Lambda the Ultimate

I'm at present working on a thing which isn't really a programming language, because it's to be used by a thing which isn't really a programmer.

This is part of a machine learning project. Each 'program' is a genome which is operated on by a genetic algorithm. The genetic algorithm of course is the aforementioned blind uncomprehending idiot that has no idea how programs work. It combines and mutates genomes at random; the fact that these genomes code for programs is irrelevant to it.

The PL challenge is to build a programming language (genome encoding) that has the evolvable properties that will enable a GA to make progress. Ordinary programming languages (Koza's work with LISP included) are extraordinarily poorly suited to evolutionary methods.

What is required for evolvability:

First, small changes in the program (usually) make small changes in semantic behavior;

Second, combining elements of different programs results in a new one that's reasonably likely to have semantics similar to both (or all) parents, although there must be a chance that it does something completely different and unexpected instead.

Third, the genetic encoding must support the production of programs that are arbitrarily short or long, arbitrarily simple or complex, and must be able to get there mostly in 'baby steps.'

Fourth, there must be significant retention and potential recombination of structure even when that structure does not semantically affect the current program. (non-coding or 'junk' DNA, alias 'introns', is a reservoir of potentials that may be invoked in the case of mutations and usually code for something that's useful when that particular mutation happens.

Fifth, absolutely random genomes must make a program that has a definite semantics - any runtime or compile error is instantly lethal to that genome.

Sixth, tree representations with branch-swap combination operations are largely considered to be a failed experiment at this point, because they sort of failed many of the evolvability criteria given above. Most combinations did not express anything close to the semantics of any parent, and mutations weren't usually 'small' changes as measured in semantics. There wasn't much of a 'smooth gradient' that genetic algorithms could climb. So, it's time to build something else.

Our blind uncomprehending idiot is attempting to debug the code. It has lots of patience and lots of energy, but absolutely no clue how the genomes are related to semantics; it just has a 'combination' operator and a 'mutation' operator and gets fed 'solution effectiveness' information that it uses to determine which genomes to favor or disfavor.

Now, what kind of programming language should the blind uncomprehending idiot use? Remember that readability, syntactic cleanliness, intuitive design, etc, score absolutely zero here. The programmer can't read, has no idea what syntax is, and has no 'intuition' as such. Its efforts to debug mostly amount to slicing programs at random places and in random directions and sticking them together with bits it sliced from other genomes.

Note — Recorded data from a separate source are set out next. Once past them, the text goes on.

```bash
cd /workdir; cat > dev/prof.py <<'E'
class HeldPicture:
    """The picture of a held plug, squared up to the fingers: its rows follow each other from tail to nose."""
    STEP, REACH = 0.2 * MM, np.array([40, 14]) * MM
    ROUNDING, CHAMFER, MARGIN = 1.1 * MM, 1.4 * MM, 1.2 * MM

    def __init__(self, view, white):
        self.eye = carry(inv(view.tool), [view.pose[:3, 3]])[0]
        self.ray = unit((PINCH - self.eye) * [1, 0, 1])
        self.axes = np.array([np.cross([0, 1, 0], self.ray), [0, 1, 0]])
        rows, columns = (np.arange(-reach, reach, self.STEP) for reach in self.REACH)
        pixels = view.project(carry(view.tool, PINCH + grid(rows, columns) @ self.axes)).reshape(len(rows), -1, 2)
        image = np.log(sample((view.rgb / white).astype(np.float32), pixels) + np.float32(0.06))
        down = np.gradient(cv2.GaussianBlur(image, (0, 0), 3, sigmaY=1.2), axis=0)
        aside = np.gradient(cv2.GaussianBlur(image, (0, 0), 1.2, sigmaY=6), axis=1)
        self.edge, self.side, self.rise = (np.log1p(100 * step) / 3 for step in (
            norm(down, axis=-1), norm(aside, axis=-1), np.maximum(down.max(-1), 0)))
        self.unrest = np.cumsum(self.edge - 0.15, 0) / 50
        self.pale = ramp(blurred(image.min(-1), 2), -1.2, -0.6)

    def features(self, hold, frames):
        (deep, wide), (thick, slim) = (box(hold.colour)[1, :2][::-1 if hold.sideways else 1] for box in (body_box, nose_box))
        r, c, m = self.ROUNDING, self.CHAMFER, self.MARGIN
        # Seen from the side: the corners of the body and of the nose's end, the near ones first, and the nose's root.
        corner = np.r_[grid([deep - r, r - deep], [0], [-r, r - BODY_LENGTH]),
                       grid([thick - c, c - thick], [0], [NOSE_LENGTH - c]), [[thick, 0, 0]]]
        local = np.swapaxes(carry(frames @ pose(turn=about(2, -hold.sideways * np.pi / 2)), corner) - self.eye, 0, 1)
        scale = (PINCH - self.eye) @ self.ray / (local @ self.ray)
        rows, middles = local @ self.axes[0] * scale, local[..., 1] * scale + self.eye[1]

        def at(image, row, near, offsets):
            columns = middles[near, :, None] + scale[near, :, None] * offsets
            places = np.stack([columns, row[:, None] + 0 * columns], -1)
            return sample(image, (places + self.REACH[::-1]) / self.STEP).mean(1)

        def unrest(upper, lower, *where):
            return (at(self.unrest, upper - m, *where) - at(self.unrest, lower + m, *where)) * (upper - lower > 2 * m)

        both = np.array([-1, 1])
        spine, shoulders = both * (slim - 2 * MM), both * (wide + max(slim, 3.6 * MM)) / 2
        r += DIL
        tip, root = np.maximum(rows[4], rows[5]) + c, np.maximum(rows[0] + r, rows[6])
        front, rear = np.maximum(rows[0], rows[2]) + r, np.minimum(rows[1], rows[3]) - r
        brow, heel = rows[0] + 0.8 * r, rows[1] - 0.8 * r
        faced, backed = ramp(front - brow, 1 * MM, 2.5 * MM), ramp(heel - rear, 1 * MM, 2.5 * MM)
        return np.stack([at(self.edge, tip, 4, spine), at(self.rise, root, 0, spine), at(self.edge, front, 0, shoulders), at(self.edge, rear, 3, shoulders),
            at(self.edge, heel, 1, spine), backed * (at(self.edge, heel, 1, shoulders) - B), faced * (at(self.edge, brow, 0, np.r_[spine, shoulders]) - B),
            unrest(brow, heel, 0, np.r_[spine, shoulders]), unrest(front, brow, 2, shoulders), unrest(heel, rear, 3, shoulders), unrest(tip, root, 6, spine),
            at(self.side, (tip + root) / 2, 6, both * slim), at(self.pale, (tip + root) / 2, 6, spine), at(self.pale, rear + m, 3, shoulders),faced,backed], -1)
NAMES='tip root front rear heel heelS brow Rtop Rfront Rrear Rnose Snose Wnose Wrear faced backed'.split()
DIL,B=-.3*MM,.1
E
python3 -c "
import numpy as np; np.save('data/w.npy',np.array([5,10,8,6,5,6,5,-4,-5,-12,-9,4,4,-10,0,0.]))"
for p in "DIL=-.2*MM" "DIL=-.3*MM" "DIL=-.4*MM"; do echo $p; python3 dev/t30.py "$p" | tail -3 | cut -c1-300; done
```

I've managed to build a 'language' that seems to have good evolvable properties for GAs and specifies neural networks. It is, however, horrifying to human sensibilities.

The genomes are metaprograms; A path through them is traversed (each state contains a 'next state' pointer) and any 'output bits' stored at states along the path are output in sequence and become part of the input to the neural network builder. So the genome works something like a funge, and the output of running the funge is a linear program.

The 'structure' results from the path taken through the genome funge. The path is specified by the "next operation" addresses in each node. If part of a path is particularly important then 'introns' can arise to protect it from minor mutations. Such introns would take the form of next-instruction pointers in nodes near the path node, pointing back onto the path. Mutations to instruction pointers usually change the destinations by a small distance in funge-space so the idea of introns in nodes that are 'near' the path makes sense.

I've been pretty careful with the format of the bit strings accepted by the neural network builder, and no catenation of output messages results in an outright error. It might result in a completely useless network, but never an error. And Artificial neural networks are fairly forgiving in terms of retaining most of their functionality when a few nodes here and there are changed or missing or when a few new ones appear, so this
seems more "reasonable" than trying to evolve Lisp programs using subexression exchange.

I think it would be possible to use the same funge-ish mechanism to create output strings that are read as other kinds of program as well, with a different kind of 'interpreter' than the one that builds neural networks. But my confidence is less, because most other kinds of 'program' are far less forgiving of minor structural changes. If you were doing any semantics other than constructing neural networks, how would you do it?